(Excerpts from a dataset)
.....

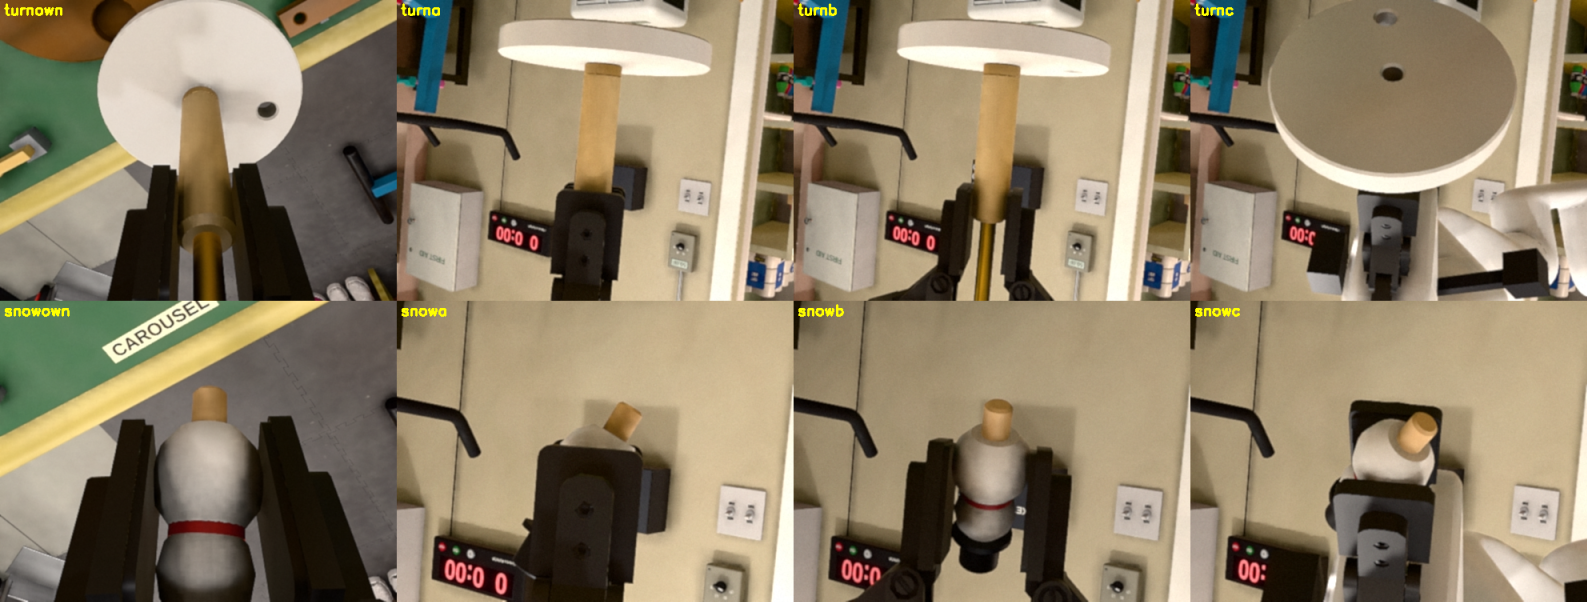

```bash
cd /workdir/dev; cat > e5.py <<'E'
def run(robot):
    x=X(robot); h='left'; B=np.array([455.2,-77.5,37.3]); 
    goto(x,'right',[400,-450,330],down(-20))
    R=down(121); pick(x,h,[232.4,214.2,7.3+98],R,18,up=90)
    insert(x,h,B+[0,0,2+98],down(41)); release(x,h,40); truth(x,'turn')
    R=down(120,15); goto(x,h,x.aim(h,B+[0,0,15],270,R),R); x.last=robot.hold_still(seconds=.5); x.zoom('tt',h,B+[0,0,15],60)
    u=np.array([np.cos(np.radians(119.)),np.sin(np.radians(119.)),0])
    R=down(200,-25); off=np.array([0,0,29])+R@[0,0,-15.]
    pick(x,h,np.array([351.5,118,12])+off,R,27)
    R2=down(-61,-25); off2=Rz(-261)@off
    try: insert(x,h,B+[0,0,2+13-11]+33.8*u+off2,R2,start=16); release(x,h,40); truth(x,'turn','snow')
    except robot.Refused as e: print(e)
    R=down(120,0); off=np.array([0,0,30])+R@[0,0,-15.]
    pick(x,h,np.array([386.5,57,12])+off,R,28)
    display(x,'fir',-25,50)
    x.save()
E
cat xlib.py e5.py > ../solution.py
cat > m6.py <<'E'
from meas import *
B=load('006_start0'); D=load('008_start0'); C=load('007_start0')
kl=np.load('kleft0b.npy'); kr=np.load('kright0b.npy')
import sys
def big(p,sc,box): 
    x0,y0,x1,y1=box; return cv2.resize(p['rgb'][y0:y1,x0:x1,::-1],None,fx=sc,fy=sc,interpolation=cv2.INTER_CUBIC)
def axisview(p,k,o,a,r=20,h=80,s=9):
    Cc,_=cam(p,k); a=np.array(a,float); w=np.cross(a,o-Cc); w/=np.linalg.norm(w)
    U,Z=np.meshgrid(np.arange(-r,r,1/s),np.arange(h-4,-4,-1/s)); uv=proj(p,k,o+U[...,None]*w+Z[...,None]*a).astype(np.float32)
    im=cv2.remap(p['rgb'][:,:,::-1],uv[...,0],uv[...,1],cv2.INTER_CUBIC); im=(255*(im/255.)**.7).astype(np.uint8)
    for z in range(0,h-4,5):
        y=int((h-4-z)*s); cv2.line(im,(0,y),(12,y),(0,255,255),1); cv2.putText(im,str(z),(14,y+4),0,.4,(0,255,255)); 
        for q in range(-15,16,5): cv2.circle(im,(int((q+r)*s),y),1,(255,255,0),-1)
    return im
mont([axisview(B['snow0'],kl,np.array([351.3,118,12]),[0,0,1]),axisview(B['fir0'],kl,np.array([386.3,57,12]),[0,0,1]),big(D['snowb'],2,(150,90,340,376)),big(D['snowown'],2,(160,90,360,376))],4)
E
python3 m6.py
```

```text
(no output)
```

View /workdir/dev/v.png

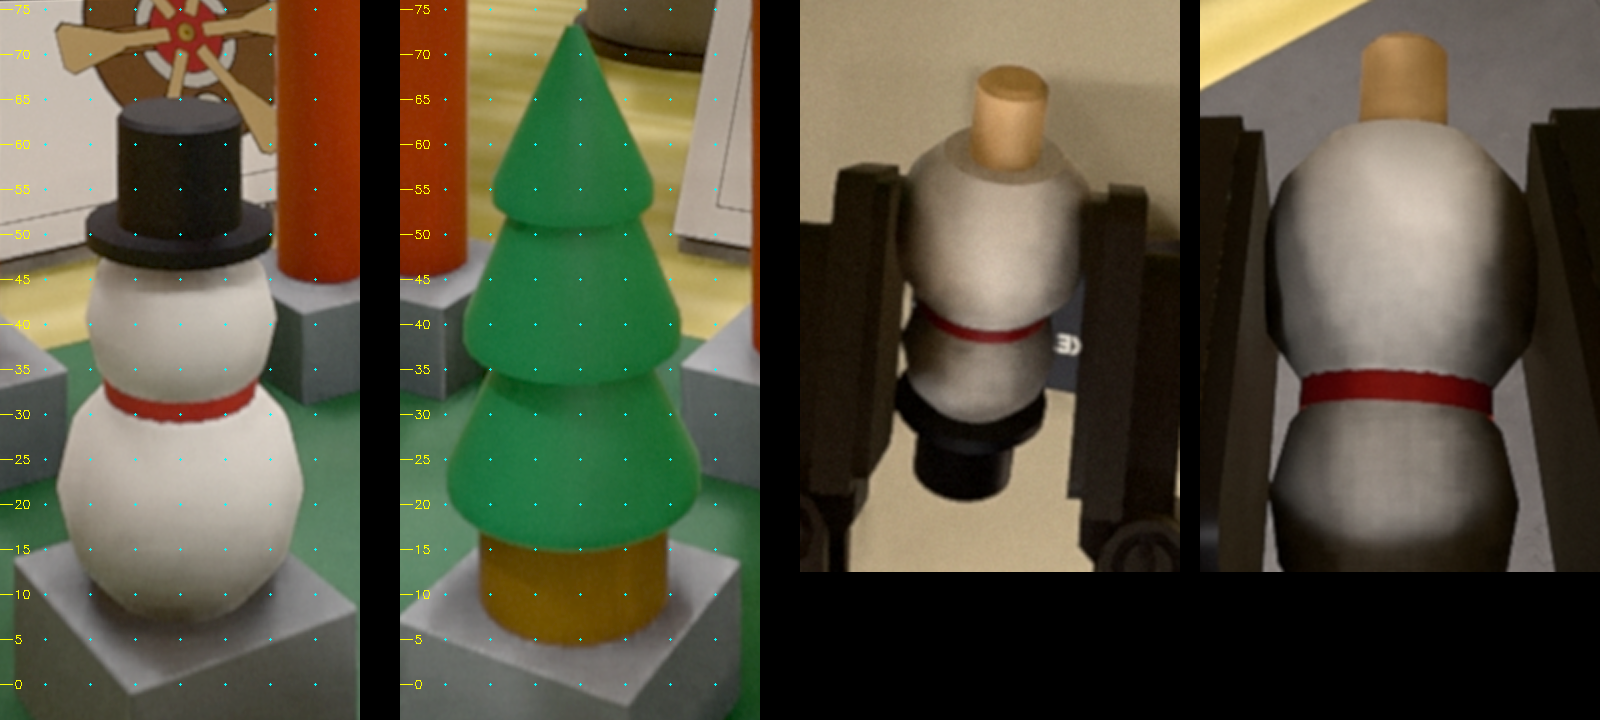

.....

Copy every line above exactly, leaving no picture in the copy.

```bash
cd /workdir/dev; cat > e5.py <<'E'
def run(robot):
    x=X(robot); h='left'; B=np.array([455.2,-77.5,37.3]); 
    goto(x,'right',[400,-450,330],down(-20))
    R=down(121); pick(x,h,[232.4,214.2,7.3+98],R,18,up=90)
    insert(x,h,B+[0,0,2+98],down(41)); release(x,h,40); truth(x,'turn')
    R=down(120,15); goto(x,h,x.aim(h,B+[0,0,15],270,R),R); x.last=robot.hold_still(seconds=.5); x.zoom('tt',h,B+[0,0,15],60)
    u=np.array([np.cos(np.radians(119.)),np.sin(np.radians(119.)),0])
    R=down(200,-25); off=np.array([0,0,29])+R@[0,0,-15.]
    pick(x,h,np.array([351.5,118,12])+off,R,27)
    R2=down(-61,-25); off2=Rz(-261)@off
    try: insert(x,h,B+[0,0,2+13-11]+33.8*u+off2,R2,start=16); release(x,h,40); truth(x,'turn','snow')
    except robot.Refused as e: print(e)
    R=down(120,0); off=np.array([0,0,30])+R@[0,0,-15.]
    pick(x,h,np.array([386.5,57,12])+off,R,28)
    display(x,'fir',-25,50)
    x.save()
E
cat xlib.py e5.py > ../solution.py
cat > m6.py <<'E'
from meas import *
B=load('006_start0'); D=load('008_start0'); C=load('007_start0')
kl=np.load('kleft0b.npy'); kr=np.load('kright0b.npy')
import sys
def big(p,sc,box): 
    x0,y0,x1,y1=box; return cv2.resize(p['rgb'][y0:y1,x0:x1,::-1],None,fx=sc,fy=sc,interpolation=cv2.INTER_CUBIC)
def axisview(p,k,o,a,r=20,h=80,s=9):
    Cc,_=cam(p,k); a=np.array(a,float); w=np.cross(a,o-Cc); w/=np.linalg.norm(w)
    U,Z=np.meshgrid(np.arange(-r,r,1/s),np.arange(h-4,-4,-1/s)); uv=proj(p,k,o+U[...,None]*w+Z[...,None]*a).astype(np.float32)
    im=cv2.remap(p['rgb'][:,:,::-1],uv[...,0],uv[...,1],cv2.INTER_CUBIC); im=(255*(im/255.)**.7).astype(np.uint8)
    for z in range(0,h-4,5):
        y=int((h-4-z)*s); cv2.line(im,(0,y),(12,y),(0,255,255),1); cv2.putText(im,str(z),(14,y+4),0,.4,(0,255,255)); 
        for q in range(-15,16,5): cv2.circle(im,(int((q+r)*s),y),1,(255,255,0),-1)
    return im
mont([axisview(B['snow0'],kl,np.array([351.3,118,12]),[0,0,1]),axisview(B['fir0'],kl,np.array([386.3,57,12]),[0,0,1]),big(D['snowb'],2,(150,90,340,376)),big(D['snowown'],2,(160,90,360,376))],4)
E
python3 m6.py
```

```text
(no output)
```

View /workdir/dev/v.png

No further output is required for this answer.